The concerts, which are sponsored by the Conservatory and the Contemporary Music Division, will feature works by composers on the Oberlin faculty. The New York concert will be presented on Sunday, January 27, 2008, at 8 p.m. at Miller Theatre on the campus of Columbia University. Other performances are scheduled for Temple University in Philadelphia on Tuesday, January 29, 2008, at 7:30 p.m. and at the University of California at San Diego on Thursday, January 31, 2008, at 8 p.m. Schick will be featured on the program in New York, San Diego, and Oberlin; the concert is presented locally on Friday, January 25, 2008, at noon in Warner Concert Hall.

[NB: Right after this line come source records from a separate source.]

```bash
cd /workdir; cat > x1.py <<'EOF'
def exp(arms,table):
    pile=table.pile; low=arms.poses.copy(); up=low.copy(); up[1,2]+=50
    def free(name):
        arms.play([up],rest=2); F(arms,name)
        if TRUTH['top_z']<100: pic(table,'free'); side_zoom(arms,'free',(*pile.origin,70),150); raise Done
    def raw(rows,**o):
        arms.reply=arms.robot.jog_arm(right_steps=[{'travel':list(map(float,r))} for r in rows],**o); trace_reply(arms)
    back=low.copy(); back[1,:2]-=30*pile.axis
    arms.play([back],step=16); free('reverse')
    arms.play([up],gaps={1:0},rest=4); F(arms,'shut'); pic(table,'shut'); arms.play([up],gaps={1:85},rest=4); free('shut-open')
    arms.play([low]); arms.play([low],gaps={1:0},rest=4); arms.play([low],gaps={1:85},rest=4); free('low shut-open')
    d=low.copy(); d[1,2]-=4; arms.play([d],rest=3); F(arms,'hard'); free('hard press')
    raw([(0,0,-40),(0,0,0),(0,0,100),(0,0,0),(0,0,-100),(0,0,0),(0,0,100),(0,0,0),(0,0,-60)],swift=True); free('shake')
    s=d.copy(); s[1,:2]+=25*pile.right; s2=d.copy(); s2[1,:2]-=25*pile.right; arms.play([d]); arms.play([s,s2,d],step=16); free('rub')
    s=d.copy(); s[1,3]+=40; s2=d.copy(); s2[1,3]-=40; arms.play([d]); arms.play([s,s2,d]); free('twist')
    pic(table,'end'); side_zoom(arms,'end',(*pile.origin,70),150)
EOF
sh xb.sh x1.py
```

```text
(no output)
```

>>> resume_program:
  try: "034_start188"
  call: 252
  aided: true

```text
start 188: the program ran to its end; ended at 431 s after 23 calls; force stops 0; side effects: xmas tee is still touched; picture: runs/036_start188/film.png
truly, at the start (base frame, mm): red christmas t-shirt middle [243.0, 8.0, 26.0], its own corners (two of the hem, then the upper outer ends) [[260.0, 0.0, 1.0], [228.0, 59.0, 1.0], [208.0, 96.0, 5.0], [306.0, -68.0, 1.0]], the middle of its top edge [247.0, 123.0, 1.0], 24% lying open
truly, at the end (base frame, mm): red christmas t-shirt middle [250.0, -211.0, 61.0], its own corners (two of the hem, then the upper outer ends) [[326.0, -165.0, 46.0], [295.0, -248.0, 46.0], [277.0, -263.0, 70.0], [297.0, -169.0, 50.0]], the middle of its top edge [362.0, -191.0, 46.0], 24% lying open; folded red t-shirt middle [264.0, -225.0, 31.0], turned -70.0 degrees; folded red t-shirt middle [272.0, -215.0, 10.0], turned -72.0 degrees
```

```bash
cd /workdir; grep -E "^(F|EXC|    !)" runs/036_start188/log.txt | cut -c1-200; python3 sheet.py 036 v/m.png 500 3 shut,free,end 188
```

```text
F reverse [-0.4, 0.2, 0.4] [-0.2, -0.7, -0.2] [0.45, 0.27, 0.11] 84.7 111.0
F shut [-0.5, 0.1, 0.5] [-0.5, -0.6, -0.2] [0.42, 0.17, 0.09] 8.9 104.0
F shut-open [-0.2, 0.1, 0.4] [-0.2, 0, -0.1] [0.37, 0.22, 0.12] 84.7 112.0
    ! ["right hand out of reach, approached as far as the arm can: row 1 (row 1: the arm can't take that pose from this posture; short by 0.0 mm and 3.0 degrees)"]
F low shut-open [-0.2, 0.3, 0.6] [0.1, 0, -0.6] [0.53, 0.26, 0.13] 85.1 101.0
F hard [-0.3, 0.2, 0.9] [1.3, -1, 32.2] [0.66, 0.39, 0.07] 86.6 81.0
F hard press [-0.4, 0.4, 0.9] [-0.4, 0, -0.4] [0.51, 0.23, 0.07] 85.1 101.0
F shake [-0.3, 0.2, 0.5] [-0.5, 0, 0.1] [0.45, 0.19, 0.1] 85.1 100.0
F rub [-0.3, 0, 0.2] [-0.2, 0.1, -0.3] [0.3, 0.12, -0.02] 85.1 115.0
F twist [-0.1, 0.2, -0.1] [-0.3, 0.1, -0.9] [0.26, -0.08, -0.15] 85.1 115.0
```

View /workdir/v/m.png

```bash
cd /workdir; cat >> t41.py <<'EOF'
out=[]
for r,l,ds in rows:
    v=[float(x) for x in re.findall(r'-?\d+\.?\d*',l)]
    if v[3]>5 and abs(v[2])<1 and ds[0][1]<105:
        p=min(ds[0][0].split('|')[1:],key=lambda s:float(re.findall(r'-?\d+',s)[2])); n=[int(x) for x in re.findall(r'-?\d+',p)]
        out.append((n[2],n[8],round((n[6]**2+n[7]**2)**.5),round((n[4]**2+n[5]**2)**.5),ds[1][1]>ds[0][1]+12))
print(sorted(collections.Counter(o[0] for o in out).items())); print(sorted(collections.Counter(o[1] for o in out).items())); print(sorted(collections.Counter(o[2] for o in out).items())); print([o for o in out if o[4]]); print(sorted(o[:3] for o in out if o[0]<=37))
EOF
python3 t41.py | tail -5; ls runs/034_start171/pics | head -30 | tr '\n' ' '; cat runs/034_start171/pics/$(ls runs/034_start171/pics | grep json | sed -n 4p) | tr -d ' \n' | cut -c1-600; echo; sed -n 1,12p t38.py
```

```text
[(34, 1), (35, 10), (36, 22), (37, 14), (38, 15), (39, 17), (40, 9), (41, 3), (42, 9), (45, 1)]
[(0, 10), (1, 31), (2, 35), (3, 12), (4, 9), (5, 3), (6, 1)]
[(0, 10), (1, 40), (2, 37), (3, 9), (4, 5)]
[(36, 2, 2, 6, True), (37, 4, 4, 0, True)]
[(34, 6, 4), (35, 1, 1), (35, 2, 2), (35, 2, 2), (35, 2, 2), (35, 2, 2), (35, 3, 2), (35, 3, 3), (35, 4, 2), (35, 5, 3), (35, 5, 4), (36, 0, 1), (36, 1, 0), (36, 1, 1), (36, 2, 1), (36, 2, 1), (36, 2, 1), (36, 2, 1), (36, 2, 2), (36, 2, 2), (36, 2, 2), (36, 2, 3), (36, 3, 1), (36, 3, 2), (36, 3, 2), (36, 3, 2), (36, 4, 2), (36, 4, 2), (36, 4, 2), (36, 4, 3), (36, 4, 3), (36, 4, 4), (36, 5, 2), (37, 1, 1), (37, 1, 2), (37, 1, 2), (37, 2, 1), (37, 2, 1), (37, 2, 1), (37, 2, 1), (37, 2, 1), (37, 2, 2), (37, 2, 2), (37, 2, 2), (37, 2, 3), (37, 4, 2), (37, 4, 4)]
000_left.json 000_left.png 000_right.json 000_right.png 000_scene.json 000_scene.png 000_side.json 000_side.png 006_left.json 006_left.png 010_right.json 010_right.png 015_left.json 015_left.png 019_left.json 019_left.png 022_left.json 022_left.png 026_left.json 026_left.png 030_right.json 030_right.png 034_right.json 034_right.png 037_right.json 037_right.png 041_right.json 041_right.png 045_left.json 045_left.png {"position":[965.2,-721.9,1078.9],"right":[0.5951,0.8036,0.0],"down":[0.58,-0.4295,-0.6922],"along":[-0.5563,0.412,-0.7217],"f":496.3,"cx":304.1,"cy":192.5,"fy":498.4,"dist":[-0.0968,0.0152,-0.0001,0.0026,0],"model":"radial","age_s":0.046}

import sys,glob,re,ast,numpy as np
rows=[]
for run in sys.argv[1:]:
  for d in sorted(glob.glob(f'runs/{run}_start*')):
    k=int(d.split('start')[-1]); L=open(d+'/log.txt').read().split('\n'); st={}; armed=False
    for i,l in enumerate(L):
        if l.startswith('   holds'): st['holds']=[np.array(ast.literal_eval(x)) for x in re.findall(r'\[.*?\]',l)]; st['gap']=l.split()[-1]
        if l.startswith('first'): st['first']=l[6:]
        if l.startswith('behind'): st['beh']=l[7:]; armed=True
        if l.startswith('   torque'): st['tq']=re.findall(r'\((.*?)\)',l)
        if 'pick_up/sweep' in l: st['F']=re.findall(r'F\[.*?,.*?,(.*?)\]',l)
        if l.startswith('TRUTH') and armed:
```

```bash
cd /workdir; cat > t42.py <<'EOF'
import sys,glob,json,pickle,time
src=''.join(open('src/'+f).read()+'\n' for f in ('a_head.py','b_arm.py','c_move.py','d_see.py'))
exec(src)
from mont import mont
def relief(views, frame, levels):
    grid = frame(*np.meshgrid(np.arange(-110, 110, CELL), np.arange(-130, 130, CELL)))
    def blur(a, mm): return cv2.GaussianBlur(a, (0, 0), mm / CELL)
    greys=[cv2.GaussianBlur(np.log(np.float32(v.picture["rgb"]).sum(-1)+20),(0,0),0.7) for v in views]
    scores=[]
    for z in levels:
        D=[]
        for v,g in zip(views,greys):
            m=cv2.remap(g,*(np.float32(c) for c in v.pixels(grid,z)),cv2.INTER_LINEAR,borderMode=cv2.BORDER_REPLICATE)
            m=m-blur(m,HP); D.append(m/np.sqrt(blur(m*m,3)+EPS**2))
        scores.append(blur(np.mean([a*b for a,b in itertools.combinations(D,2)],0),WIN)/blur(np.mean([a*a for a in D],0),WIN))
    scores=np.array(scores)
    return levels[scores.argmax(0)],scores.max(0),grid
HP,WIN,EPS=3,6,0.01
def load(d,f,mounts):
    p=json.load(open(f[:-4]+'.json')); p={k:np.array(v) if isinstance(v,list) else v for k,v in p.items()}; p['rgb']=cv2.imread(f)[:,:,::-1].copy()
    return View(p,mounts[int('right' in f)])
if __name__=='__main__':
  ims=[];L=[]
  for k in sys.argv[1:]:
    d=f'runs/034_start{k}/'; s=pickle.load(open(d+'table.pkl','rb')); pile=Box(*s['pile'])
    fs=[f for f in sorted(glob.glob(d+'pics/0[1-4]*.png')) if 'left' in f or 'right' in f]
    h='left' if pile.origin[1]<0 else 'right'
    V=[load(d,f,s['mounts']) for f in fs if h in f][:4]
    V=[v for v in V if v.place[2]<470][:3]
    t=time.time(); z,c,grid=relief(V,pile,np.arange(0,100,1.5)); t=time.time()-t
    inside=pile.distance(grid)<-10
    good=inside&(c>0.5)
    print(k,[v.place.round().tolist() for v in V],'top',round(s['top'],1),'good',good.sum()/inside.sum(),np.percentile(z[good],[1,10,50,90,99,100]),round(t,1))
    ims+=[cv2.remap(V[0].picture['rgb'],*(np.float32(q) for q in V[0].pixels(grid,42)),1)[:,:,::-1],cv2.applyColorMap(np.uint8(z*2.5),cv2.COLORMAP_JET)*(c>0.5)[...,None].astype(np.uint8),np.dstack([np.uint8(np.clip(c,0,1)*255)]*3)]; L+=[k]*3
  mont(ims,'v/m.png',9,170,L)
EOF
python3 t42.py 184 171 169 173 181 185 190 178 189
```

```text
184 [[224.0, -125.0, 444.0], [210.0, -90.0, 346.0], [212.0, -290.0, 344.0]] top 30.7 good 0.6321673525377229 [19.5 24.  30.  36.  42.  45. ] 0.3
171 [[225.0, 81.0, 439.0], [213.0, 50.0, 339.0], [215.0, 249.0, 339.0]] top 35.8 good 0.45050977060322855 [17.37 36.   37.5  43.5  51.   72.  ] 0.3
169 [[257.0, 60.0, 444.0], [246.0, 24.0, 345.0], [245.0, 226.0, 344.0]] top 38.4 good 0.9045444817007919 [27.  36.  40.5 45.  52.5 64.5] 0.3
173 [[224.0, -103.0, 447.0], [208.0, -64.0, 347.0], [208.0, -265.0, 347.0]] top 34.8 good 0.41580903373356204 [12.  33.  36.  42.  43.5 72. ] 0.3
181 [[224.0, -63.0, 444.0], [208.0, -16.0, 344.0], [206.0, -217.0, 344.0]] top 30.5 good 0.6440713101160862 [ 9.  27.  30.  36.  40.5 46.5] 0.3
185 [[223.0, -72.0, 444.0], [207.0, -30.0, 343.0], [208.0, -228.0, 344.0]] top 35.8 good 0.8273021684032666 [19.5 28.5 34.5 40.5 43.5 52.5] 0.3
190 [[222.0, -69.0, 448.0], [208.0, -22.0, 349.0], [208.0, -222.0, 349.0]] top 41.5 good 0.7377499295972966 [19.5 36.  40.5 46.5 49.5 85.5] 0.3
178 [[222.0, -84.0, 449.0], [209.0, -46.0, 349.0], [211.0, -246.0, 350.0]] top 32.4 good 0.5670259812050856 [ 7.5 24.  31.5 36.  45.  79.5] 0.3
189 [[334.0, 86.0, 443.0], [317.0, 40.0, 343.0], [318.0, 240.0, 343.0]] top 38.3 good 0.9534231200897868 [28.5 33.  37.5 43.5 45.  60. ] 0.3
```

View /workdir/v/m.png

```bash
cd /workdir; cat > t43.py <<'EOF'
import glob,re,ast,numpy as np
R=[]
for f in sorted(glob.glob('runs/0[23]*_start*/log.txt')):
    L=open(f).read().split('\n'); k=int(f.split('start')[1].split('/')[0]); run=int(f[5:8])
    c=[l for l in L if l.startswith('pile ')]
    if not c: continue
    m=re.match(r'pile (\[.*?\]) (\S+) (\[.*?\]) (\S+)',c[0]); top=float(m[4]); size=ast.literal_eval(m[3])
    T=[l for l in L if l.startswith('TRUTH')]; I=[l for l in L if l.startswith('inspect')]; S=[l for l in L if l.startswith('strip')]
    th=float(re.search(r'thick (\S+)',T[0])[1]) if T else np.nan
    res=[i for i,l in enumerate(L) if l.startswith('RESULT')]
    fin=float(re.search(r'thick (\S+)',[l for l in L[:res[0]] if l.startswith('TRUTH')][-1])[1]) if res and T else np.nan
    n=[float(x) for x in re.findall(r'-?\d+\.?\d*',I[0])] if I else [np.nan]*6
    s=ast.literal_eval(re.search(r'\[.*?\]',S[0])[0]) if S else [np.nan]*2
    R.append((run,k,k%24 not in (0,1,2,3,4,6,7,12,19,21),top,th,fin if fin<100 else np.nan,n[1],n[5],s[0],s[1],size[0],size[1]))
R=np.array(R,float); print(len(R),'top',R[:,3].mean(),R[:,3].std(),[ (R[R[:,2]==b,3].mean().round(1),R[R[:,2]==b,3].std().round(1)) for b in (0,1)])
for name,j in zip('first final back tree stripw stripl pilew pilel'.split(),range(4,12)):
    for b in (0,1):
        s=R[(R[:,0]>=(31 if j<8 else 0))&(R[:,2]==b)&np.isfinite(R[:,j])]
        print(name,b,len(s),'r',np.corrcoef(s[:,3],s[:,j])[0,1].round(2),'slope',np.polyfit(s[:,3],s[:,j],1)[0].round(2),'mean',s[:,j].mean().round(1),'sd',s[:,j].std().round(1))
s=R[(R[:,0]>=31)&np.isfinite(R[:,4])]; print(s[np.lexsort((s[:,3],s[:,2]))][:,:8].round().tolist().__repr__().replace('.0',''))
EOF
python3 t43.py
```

General admission tickets for the Miller Theatre performance are $5 for students and $20 for the general public and can be purchased by calling Miller Theatre’s box office at 212-854-7799. Miller Theatre is wheelchair accessible and is located on the campus of Columbia University on Broadway at 116th Street, New York, New York.
Information about the performance in Philadelphia is available by calling Temple University at 215-204-6810. The number to call for the San Diego performance is 858-822-3725 at the University of California, San Diego.
The program includes two world premieres. The first is Immaculata Erotica by Tom Lopez, Associate Professor of Computer Music and Digital Arts, Director of the Contemporary Music Division, and Chair of Oberlin’sTIMARA Department (Technology in Music and Related Arts). His work is scored for flute, clarinet, violin, double bass, percussion, and electronics. Peter Swendsen, another faculty member from Oberlin’s TIMARA Department, has the second world premiere on the bill: Bright Days of Little Sunlight. Swendsen, who is Assistant Professor of TIMARA, scored his work for flute, clarinet, zeta violin, zeta cello, percussion, and electronics.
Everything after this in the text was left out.